Mary Ritter Beard shared economic view of history of Charles Austin Beard, her husband, and they collaborated on first volume in 1927 of The Rise of American Civilization, which characterized northern capitalists, who perpetrated the Civil War as the "second American Revolution" over southern plantation owners for gain.
shared her husband Charles's economic view of history and collaborated with him on The Rise of American Civilization (first volume 1927), in which they characterized the Civil War as the "second American Revolution," perpetrated by Northern capitalists over Southern plantation owners for economic gain
Charles Austin Beard with Frederick Jackson Turner most influenced of the first half of the 20th century. He published hundreds of monographs and textbooks in political science. He included a radical re-evaluation and thought of more than philosophical principles that motivated the Founding Fathers of the United States. Charles Austin Beard with Mary Ritter Beard, his wife, wrote the wide-ranging and bestselling The Rise of American Civilization, most influential major book, in 1927.

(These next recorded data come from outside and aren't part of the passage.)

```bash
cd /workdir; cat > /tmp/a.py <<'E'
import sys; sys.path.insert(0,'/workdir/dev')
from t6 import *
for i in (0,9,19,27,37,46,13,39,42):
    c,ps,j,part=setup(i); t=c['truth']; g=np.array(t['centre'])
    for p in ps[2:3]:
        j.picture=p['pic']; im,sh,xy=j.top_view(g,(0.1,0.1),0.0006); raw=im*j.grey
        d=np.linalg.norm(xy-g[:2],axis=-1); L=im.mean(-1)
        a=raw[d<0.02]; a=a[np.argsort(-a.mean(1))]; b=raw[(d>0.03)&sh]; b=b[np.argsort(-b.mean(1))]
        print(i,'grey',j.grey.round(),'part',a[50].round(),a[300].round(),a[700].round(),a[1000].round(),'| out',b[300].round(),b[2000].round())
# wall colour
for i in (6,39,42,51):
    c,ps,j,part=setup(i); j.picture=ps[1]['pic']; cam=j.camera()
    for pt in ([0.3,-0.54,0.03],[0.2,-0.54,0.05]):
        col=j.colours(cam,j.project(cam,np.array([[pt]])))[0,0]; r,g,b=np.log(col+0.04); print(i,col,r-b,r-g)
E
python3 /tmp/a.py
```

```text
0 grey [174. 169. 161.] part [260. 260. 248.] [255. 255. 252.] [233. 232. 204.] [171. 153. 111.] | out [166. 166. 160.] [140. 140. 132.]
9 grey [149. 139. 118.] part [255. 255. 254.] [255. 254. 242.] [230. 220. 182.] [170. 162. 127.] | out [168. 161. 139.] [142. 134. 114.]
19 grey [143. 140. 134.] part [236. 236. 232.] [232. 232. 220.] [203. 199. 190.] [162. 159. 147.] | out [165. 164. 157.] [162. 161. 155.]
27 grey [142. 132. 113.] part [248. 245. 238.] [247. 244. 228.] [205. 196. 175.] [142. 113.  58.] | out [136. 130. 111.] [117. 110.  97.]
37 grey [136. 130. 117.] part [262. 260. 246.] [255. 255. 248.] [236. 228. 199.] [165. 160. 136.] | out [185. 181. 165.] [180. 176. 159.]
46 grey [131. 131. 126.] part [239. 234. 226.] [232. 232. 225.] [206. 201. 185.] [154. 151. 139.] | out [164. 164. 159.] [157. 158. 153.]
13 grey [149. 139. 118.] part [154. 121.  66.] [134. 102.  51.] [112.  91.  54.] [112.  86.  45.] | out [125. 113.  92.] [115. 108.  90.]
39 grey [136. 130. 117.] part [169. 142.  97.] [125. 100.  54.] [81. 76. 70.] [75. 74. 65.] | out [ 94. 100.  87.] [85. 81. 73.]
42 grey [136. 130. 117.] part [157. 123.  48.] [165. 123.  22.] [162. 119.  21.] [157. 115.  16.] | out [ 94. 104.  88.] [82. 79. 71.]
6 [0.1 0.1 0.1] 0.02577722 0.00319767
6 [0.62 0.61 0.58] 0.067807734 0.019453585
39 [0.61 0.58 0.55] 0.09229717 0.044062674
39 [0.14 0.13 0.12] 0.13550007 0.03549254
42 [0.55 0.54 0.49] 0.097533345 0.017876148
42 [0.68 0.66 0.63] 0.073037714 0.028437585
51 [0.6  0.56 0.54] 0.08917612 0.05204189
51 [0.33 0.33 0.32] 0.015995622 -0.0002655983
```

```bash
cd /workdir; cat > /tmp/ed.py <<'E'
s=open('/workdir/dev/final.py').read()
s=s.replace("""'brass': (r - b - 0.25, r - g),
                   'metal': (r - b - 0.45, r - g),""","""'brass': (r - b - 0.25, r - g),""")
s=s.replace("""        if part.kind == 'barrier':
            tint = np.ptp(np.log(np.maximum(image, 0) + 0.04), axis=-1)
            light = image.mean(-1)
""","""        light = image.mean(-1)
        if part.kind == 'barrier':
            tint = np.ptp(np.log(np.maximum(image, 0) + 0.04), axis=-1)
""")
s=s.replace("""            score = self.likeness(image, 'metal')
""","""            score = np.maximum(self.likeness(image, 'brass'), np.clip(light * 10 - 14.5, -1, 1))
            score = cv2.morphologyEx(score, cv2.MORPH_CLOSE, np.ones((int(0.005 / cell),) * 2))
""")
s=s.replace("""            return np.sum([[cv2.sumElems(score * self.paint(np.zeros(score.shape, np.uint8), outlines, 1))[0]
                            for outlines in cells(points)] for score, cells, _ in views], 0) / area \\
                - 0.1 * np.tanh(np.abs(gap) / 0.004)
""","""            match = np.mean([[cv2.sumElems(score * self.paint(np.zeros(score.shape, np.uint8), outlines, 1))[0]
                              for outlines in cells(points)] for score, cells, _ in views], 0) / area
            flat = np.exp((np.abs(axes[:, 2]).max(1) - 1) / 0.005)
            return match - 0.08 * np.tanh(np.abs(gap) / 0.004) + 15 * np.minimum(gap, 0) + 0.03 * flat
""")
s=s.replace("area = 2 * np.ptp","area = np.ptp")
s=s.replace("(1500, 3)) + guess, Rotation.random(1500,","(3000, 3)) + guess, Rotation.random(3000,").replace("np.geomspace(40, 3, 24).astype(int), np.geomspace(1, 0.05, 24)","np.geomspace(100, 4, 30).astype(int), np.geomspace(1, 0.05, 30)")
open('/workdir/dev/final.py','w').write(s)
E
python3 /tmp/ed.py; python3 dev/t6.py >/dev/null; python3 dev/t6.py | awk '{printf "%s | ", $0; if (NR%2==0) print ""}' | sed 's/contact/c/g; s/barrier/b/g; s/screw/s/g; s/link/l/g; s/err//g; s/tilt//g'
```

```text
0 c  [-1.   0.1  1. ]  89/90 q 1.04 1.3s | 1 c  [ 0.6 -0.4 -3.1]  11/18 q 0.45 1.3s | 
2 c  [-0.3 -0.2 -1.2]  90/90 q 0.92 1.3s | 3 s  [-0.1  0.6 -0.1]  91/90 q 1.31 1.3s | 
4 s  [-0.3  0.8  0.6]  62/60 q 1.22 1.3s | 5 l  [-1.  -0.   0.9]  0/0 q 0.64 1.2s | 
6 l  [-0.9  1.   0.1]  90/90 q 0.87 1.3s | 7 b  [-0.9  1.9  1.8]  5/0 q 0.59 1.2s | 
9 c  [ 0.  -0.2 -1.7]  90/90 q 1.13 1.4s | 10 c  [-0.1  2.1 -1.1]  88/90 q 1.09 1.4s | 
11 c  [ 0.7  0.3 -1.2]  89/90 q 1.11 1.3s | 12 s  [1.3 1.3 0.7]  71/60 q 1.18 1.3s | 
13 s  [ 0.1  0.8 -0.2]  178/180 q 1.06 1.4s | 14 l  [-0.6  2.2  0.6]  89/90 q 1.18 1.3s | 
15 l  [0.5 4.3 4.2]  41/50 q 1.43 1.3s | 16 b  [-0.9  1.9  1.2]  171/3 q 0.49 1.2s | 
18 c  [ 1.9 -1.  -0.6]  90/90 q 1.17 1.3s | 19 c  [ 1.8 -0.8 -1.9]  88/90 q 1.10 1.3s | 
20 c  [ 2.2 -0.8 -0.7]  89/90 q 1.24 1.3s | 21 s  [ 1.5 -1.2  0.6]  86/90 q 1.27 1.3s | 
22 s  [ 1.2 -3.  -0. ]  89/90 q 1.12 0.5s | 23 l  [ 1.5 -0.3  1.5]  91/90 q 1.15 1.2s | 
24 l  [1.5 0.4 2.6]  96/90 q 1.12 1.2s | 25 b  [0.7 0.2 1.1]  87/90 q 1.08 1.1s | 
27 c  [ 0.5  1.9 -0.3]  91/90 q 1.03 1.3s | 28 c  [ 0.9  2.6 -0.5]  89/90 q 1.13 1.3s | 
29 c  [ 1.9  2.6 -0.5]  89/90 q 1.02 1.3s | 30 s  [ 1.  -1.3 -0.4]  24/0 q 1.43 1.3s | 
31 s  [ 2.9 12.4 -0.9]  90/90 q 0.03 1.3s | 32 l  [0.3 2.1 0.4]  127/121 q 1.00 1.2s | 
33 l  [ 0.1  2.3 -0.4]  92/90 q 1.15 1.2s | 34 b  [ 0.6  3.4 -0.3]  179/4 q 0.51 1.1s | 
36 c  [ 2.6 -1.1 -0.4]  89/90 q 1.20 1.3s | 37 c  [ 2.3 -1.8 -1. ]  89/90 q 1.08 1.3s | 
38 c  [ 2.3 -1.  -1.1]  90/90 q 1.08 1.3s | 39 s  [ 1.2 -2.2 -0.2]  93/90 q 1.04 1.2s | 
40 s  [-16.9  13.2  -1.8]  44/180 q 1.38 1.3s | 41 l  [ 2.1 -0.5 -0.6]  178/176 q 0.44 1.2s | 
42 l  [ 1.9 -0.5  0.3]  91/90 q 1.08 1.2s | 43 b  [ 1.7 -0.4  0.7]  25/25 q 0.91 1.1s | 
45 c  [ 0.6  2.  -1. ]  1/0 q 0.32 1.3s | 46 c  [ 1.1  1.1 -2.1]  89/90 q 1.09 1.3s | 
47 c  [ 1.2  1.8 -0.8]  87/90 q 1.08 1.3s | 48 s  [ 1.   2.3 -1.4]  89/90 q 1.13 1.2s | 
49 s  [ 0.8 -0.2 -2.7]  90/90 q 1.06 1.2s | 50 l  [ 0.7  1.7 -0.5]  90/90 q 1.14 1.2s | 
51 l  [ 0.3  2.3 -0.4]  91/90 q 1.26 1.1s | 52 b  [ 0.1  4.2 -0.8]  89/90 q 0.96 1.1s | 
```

Charles Beard was mentioned on The Writers Almanac on NPR on 11-27-2013. I am reading it and it is really making me mad. Contemporary is right! The first chapter is about how the blacks and poor whites were disenfranchised in the South after Reconstruction. It sound so much like the voter suppression of today. Next chapter is about the railroads and other industrialists who got millions of public assets for them selves. Including millions of acres of public land granted to them by their cronies in Congress. Again so much like right now.
This is an excellent book for getting a detailed and focused look at the political and economic activities of the late nineteenth and early twentieth century because it was written when these issues were still fresh in the minds of Americans.